Imaging method identifies glaucoma risk

FDOCT systems operating at a central wavelength of 1310 nm have been tried in glaucoma diagnosis before, but the increased sensitivity of the Fourier-domain approach comes at the price of limited usable imaging depth, partly due to the presence of a symmetric overlapping image artefact in the images. This artefact, referred to as the complex conjugate artefact, complicates image acquisition and prevents the technique from looking deeper than 3 to 4 mm into the critical anterior chamber of the eye; not deep enough for a firm diagnosis.

The Duke University team has developed a novel approach using interferometers constructed from 3 x 3 optical couplers for simultaneous acquisition of phase-separated spectral interferometric data, as well as a high-speed algorithm to correct for imperfect or miscalibrated phase shifts. This combination provides high-resolution, quantitative imaging in vivo at a scan rate of more than three times higher than that attainable with time-domain OCT systems, and is also able to image at greater depths.

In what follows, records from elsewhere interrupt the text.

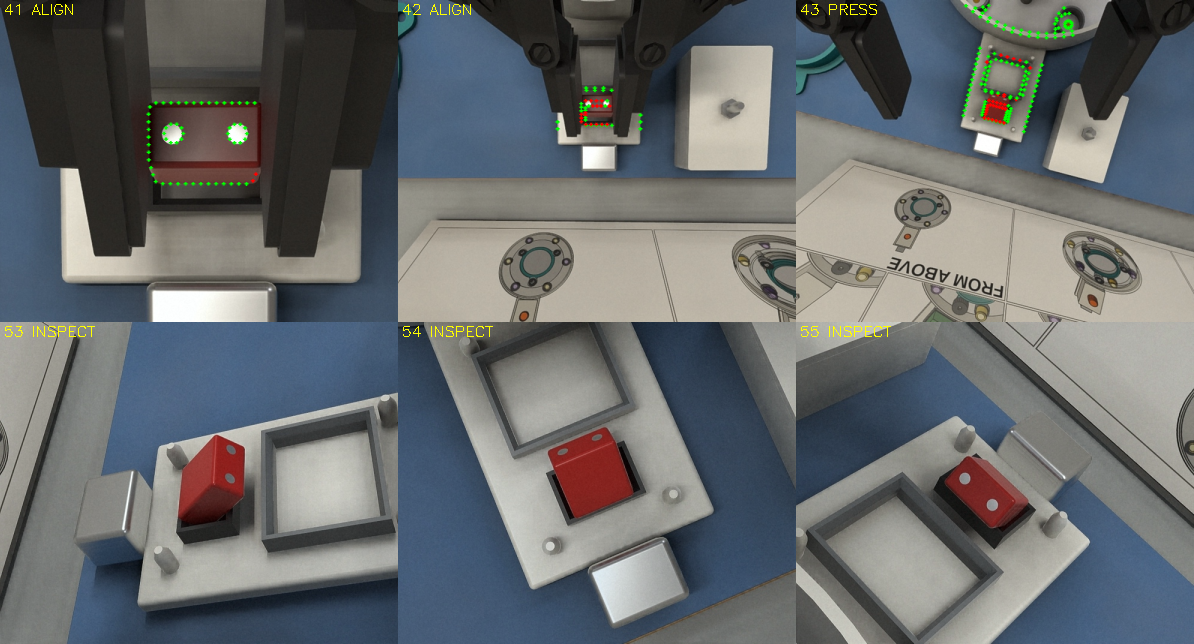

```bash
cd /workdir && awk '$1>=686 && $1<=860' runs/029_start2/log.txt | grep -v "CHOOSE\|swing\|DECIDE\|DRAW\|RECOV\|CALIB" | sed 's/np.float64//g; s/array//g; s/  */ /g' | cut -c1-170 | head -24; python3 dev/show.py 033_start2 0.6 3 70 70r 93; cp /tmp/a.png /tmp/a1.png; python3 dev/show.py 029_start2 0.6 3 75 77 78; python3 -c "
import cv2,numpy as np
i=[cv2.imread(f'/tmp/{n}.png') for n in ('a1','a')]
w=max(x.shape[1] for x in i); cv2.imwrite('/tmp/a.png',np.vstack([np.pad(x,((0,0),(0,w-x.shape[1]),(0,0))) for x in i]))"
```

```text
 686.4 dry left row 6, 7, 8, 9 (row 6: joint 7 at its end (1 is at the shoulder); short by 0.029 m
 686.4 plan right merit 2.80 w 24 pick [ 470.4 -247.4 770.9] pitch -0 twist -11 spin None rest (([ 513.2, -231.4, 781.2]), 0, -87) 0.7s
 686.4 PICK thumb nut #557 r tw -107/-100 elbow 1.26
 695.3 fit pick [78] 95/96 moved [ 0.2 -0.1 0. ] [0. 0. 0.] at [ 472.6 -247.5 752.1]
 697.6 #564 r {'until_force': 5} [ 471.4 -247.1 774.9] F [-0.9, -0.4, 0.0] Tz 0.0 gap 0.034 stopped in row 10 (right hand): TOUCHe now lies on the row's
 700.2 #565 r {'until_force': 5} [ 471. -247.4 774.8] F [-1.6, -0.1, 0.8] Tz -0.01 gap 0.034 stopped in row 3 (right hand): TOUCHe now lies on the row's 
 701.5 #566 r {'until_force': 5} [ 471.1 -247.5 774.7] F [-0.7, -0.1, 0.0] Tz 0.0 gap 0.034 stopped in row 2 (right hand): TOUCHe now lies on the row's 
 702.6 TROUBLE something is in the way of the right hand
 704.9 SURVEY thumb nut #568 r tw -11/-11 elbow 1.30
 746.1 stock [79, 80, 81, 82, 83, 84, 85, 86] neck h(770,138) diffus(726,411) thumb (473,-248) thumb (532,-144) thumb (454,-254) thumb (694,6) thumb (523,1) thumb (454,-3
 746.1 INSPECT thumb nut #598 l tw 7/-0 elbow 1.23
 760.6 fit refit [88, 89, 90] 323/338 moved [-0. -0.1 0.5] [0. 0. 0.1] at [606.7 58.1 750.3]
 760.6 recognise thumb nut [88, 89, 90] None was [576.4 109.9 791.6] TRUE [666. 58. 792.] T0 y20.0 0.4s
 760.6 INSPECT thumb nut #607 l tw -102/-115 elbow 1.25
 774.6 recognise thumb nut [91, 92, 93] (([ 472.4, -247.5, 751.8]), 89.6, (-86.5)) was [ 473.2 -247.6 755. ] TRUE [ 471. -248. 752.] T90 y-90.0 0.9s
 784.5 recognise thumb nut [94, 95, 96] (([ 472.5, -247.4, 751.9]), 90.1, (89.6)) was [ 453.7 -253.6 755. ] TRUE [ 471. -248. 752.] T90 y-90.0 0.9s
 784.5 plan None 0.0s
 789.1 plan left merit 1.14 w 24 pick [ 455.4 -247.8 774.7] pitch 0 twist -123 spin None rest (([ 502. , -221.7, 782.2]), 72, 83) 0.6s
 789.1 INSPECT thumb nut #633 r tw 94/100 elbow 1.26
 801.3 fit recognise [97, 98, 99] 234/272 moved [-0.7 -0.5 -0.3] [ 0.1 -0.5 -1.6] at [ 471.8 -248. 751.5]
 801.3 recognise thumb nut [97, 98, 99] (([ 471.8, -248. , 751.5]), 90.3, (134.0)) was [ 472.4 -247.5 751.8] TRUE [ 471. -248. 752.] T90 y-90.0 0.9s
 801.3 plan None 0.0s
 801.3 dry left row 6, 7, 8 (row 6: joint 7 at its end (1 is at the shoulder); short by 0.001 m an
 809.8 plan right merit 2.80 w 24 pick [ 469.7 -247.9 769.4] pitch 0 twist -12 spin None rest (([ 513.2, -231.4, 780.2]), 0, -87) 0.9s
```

"Resolution of the complex conjugate artefact permitted a scan depth in excess of 6.3 mm, allowing imaging of the entire depth of the anterior chamber while reducing artefacts," said Asrani. "The combination of this depth resolution and the detailed viewing possible with FDOCT technology represents a novel breakthrough in this field."

In addition to imaging the drainage angle region and iris, the system permits visualization of other areas of in the eye in both two-dimensional and volumetric cross-sectional images, suggesting a wide range of potential clinical applications. Use of this adapted FDOCT method in glaucoma treatment may permit accurate diagnosis even by a general eye care practitioner without any specialist training.

Asrani predicted that the technique would be available at teaching or university hospitals within five years.